ED Briefs: AJA Pupils of the Book

ED Briefs: AJA Pupils of the Book

Pupils of the Book

Both Atlanta Jewish Academy and Torah Day School of Atlanta held celebrations in January to mark the presentation of crucial books to some of their young pupils.

At AJA, second-graders each received a chumash, containing the Torah portions and their accompanying haftorah pieces of Scripture, to honor their achievements in Torah learning.

Led by teachers Lian Shalom, Cheryl Kunis and Miriam Fuchs, the second-graders acted out the escape from Egypt, including crossing the Red Sea, and the giving of the Torah. They also sang songs, including a list of all the Torah portions; played instruments; and each read from a Sefer Torah with Rav Shachar Shalom.

“Your new chumash contains all the information you need to solve the problems you encounter in life,” Associate Head of School Leah Summers told the children. “It will show you the right way to live, the right way to behave.
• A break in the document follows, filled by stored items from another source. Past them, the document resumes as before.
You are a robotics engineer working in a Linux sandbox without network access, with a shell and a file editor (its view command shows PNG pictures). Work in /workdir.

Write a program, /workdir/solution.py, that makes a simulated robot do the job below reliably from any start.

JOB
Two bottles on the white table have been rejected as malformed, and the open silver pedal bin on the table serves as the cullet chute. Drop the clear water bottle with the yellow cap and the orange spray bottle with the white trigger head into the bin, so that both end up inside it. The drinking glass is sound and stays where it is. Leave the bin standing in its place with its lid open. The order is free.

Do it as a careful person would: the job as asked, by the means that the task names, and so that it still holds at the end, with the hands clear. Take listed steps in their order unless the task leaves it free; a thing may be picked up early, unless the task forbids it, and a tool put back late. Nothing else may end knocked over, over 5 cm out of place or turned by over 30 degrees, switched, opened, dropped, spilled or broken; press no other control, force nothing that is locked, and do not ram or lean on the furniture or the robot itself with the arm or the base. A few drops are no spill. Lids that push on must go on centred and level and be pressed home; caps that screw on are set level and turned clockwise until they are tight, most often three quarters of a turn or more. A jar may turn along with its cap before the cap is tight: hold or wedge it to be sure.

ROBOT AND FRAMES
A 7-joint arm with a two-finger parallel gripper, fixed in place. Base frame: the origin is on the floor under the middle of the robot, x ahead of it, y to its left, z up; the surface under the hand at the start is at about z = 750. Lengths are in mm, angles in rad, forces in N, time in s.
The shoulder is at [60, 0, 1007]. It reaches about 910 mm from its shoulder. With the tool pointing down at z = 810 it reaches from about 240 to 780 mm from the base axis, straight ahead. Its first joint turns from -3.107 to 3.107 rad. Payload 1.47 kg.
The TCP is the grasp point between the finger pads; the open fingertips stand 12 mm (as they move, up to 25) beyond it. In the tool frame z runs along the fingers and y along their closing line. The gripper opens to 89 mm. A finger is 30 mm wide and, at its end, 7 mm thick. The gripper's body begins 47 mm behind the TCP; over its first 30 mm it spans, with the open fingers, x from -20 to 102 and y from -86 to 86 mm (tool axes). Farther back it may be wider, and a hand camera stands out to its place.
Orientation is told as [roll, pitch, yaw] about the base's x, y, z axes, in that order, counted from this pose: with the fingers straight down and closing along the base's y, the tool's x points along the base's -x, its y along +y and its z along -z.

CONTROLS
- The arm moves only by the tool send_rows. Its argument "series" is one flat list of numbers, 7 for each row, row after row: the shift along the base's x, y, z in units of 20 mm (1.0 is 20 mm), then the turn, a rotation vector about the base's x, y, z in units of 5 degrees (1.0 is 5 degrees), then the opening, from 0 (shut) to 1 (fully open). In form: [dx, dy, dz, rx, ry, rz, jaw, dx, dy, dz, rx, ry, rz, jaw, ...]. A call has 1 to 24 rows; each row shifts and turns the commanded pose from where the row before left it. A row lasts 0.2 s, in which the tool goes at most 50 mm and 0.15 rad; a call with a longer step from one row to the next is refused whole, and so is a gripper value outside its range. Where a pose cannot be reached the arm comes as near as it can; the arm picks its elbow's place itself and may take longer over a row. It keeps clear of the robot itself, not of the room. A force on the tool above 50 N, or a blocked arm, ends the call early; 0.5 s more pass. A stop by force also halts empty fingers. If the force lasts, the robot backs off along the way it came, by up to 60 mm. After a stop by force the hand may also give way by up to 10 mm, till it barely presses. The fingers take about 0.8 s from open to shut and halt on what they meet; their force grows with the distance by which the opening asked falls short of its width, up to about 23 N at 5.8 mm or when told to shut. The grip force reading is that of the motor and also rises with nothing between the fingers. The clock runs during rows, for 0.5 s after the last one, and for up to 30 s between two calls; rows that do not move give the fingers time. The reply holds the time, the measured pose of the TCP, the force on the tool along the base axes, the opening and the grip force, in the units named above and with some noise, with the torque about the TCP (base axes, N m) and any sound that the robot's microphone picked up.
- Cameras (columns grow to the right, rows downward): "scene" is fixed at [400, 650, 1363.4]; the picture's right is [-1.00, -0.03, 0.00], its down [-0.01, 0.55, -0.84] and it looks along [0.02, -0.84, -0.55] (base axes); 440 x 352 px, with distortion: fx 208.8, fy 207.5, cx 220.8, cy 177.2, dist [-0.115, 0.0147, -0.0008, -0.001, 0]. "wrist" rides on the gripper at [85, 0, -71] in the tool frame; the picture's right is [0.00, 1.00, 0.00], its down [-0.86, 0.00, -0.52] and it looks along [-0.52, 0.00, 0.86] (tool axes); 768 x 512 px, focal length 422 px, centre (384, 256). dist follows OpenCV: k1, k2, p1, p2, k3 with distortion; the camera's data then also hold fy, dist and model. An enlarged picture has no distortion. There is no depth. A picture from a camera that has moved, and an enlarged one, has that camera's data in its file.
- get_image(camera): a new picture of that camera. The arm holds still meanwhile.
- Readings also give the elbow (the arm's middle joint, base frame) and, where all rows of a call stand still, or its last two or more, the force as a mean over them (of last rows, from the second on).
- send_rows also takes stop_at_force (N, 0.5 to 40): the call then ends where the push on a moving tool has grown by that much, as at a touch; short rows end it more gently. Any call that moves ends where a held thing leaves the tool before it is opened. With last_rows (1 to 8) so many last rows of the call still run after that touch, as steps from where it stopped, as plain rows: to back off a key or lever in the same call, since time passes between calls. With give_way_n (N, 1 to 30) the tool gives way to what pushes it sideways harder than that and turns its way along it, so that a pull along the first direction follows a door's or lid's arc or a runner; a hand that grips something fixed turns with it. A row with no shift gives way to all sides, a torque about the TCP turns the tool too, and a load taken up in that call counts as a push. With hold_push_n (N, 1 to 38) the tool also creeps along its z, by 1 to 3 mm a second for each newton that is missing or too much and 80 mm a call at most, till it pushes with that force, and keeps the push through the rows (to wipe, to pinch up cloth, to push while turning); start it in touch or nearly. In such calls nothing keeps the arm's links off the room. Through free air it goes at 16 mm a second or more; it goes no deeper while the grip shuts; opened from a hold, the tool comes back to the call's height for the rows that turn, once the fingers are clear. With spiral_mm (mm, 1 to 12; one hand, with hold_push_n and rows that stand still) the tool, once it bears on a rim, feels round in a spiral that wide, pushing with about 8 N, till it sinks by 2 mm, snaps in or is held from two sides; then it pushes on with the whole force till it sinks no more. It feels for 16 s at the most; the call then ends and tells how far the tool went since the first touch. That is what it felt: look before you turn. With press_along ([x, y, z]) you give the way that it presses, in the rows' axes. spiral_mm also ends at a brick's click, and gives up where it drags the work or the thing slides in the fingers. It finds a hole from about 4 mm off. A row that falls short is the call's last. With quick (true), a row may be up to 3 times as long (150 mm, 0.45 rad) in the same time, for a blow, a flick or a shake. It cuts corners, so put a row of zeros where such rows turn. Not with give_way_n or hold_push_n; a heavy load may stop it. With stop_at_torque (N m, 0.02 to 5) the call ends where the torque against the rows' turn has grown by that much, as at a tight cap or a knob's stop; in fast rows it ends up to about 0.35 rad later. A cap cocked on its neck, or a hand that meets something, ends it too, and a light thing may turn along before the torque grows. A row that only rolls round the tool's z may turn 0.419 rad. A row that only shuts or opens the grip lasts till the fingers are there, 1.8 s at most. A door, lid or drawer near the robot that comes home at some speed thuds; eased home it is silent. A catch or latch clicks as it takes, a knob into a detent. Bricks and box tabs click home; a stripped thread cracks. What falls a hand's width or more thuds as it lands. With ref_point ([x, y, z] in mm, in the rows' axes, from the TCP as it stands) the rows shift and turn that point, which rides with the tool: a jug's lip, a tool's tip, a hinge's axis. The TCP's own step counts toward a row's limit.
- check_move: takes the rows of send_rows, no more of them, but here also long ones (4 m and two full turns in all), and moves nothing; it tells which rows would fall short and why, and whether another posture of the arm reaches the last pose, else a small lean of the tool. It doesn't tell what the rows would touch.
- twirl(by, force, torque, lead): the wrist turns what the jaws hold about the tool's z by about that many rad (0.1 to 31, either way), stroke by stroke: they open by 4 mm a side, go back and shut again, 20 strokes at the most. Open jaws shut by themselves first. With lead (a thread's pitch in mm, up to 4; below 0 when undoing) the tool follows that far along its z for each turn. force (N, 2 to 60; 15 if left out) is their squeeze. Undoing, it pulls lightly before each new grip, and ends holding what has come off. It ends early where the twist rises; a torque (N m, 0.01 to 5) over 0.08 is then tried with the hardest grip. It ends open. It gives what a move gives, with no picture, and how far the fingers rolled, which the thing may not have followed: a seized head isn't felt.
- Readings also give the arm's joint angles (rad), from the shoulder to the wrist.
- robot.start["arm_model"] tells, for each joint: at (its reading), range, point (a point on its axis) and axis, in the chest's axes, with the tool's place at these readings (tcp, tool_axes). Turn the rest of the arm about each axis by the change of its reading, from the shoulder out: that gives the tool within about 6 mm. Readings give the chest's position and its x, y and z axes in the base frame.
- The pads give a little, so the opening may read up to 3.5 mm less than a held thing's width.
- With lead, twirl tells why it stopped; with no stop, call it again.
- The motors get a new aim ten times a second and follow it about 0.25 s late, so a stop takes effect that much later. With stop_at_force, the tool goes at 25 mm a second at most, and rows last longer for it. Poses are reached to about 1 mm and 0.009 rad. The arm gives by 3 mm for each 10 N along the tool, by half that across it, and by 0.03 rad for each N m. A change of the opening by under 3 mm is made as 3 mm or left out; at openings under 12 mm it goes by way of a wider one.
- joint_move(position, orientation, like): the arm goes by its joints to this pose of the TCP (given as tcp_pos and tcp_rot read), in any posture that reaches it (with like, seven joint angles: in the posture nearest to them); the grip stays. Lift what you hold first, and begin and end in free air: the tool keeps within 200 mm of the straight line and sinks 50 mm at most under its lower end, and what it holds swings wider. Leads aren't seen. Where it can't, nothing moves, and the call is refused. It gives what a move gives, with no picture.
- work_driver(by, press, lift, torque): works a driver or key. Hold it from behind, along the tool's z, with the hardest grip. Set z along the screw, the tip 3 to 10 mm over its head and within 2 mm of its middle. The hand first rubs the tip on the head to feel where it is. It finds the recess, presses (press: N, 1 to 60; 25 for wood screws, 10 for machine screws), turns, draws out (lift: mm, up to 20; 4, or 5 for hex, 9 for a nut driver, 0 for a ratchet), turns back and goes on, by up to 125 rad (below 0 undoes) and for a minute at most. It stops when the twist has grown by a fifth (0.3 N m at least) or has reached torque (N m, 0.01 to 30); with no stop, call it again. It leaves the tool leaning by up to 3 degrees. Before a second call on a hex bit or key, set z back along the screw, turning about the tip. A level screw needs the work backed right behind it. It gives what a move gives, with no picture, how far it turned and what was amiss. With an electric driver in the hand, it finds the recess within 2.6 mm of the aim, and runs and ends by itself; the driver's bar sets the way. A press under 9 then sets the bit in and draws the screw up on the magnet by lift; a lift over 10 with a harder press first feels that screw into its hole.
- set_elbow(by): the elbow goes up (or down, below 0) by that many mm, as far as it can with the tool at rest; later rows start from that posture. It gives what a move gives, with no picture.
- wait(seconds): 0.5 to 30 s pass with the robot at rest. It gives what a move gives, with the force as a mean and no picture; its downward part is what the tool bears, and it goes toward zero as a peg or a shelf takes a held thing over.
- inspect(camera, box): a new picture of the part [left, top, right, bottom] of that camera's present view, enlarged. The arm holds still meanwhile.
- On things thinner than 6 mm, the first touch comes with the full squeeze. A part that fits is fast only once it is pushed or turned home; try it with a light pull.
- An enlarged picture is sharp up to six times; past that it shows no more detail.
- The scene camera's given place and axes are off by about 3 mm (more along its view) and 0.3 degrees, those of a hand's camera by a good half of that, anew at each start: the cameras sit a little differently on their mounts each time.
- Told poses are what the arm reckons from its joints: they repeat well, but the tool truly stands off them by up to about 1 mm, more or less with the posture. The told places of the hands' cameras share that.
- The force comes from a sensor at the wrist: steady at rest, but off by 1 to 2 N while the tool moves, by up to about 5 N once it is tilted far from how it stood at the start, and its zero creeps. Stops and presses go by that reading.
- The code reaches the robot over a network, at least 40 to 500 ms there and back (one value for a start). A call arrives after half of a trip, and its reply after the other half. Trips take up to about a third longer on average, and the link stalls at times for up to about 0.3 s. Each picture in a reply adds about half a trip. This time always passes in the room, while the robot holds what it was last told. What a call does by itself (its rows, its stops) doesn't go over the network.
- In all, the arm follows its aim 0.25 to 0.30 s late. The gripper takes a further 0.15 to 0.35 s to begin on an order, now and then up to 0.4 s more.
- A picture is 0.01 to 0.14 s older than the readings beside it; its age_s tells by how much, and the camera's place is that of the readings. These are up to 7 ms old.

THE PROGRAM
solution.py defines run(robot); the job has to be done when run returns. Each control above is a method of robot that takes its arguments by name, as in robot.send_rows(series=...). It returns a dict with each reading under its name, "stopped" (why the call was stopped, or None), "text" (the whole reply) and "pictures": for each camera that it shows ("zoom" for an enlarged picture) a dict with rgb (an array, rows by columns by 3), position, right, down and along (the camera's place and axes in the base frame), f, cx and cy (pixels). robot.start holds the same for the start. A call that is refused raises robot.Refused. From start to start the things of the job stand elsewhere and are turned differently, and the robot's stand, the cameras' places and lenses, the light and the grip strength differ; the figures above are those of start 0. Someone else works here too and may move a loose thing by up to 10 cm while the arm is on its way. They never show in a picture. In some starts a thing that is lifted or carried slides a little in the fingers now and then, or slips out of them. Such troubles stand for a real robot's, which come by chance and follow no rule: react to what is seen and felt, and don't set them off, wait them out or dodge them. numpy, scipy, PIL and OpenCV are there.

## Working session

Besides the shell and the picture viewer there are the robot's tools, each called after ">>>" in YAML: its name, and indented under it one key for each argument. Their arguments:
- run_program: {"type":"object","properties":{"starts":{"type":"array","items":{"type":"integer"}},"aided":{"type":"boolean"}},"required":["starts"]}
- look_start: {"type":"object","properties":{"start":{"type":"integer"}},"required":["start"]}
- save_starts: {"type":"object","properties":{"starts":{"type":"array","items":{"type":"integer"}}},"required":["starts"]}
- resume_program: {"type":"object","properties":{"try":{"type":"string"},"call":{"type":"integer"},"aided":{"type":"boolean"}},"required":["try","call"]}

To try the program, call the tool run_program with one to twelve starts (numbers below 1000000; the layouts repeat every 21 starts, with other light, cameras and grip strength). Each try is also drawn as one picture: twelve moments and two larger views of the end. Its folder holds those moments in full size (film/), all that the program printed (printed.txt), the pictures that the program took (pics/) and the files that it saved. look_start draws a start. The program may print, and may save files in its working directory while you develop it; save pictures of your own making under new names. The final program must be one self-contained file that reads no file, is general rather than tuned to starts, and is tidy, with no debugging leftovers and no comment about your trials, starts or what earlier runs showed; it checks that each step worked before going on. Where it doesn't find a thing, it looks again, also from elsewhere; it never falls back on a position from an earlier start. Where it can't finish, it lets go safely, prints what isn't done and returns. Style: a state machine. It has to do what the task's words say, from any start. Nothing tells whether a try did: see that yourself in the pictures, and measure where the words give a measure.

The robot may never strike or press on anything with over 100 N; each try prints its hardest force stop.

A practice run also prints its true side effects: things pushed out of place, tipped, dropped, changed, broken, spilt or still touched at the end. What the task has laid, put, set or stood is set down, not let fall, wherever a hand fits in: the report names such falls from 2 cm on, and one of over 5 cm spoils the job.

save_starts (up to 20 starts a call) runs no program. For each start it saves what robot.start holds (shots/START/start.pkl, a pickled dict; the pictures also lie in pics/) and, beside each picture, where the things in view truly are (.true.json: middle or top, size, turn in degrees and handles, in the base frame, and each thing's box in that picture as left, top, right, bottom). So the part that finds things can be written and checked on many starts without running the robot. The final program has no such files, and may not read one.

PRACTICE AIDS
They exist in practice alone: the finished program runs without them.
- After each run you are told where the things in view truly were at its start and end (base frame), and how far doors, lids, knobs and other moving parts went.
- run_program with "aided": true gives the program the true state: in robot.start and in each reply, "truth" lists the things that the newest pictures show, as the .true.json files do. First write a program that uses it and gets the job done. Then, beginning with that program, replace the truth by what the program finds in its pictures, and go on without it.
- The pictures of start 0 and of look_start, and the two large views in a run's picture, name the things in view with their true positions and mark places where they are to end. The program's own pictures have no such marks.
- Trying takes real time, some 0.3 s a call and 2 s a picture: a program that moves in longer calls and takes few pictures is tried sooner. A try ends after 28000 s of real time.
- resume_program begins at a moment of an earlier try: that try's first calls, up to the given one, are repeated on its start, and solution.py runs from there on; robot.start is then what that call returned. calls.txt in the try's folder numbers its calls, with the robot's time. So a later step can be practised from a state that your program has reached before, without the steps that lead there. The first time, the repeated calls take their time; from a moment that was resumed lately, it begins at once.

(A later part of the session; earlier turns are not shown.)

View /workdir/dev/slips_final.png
Now you can read it yourself and discover what it’s trying to tell you.”

At TDSA, the first-graders received their first siddurim (prayer books) and celebrated with musical plays.

The first-grade girls’ original play was directed by parent alumna Rachelle Freedman in conjunction with teachers Michal Donowitz and Miriam Goldberger. The first-grade boys performed their own play, positioning them to begin davening with Rabbi Shalom Yosef Horowitz.

Also at Torah Day School, Rabbi Akiva Gross’ middle-schoolers recently taught chumash to kindergartners.

TDSA Championship

Rabbi Michael Alterman and fellow coach Charles Diener celebrate with the Torah Day School Thunder varsity basketball team after the boys won their division championship with a 39-35 win over the Museum School on Thursday, Jan. 28. The week before, the TDSA junior varsity won its division championship.


ED Briefs: 1
Photo by R.M. Grossblatt

Ben Franklin Reaccredited

Ben Franklin Academy earned continuing accreditation from the Southern Association of Colleges and Schools Council on Accreditation and School Improvement at the December meeting of Alpharetta-based AdvancED’s Accreditation Commission.

Ben Franklin, in the Emory University area, has held accreditation since 1992.

“Accreditation demonstrates to our students, parents and community that we are focused on raising student achievement, providing a safe and enriching learning environment, and maintaining an efficient and effective operation staffed by highly qualified educators,” Head of School Martha Burdette said.

SACS CASI grants accreditation for five years, based on an evaluation by a team of professionals against the organization’s standards and the implementation of a continuous process of school improvement.

“SACS CASI accreditation is a rigorous process that focuses the entire school on the primary goal of creating lifelong learners,” Mark Elgart, the president and CEO of AdvancED, said in a statement. “Ben Franklin Academy is to be commended for engaging in this process and demonstrating a commitment to continuous improvement.”


Emory Endowment 17th

Emory University had the 17th-largest university endowment in the nation for fiscal 2015, according to the results of the annual National Association of College and University Business Officers-Commonfund Study of Endowments, announced Wednesday, Jan. 27.

Emory’s endowment had a market value of $6.7 billion, unchanged from fiscal 2014, making it one of three university endowments in Georgia worth at least $1 billion. The others were Georgia Tech at No. 47 with $1.86 billion, down 1.6 percent from $1.89 billion, and the University of Georgia at No. 92 with $1 billion, up 3 percent from $976 million.

Altogether, 93 U.S. universities had endowments worth at least $1 billion, led by Harvard University at $36.4 billion.

NACUBO reported that the average university endowment among 812 reporting institutions gained 2.4 percent from investments in fiscal 2015, compared with 15.5 percent in 2014. It was the worst year for investment returns on university endowments since fiscal 2012, when the average was a loss of 0.3 percent.

Emory had a 3.6 percent return on investments for the year ending June 30, 2015, the university said, but it distributed nearly $260 million for academic programs and research.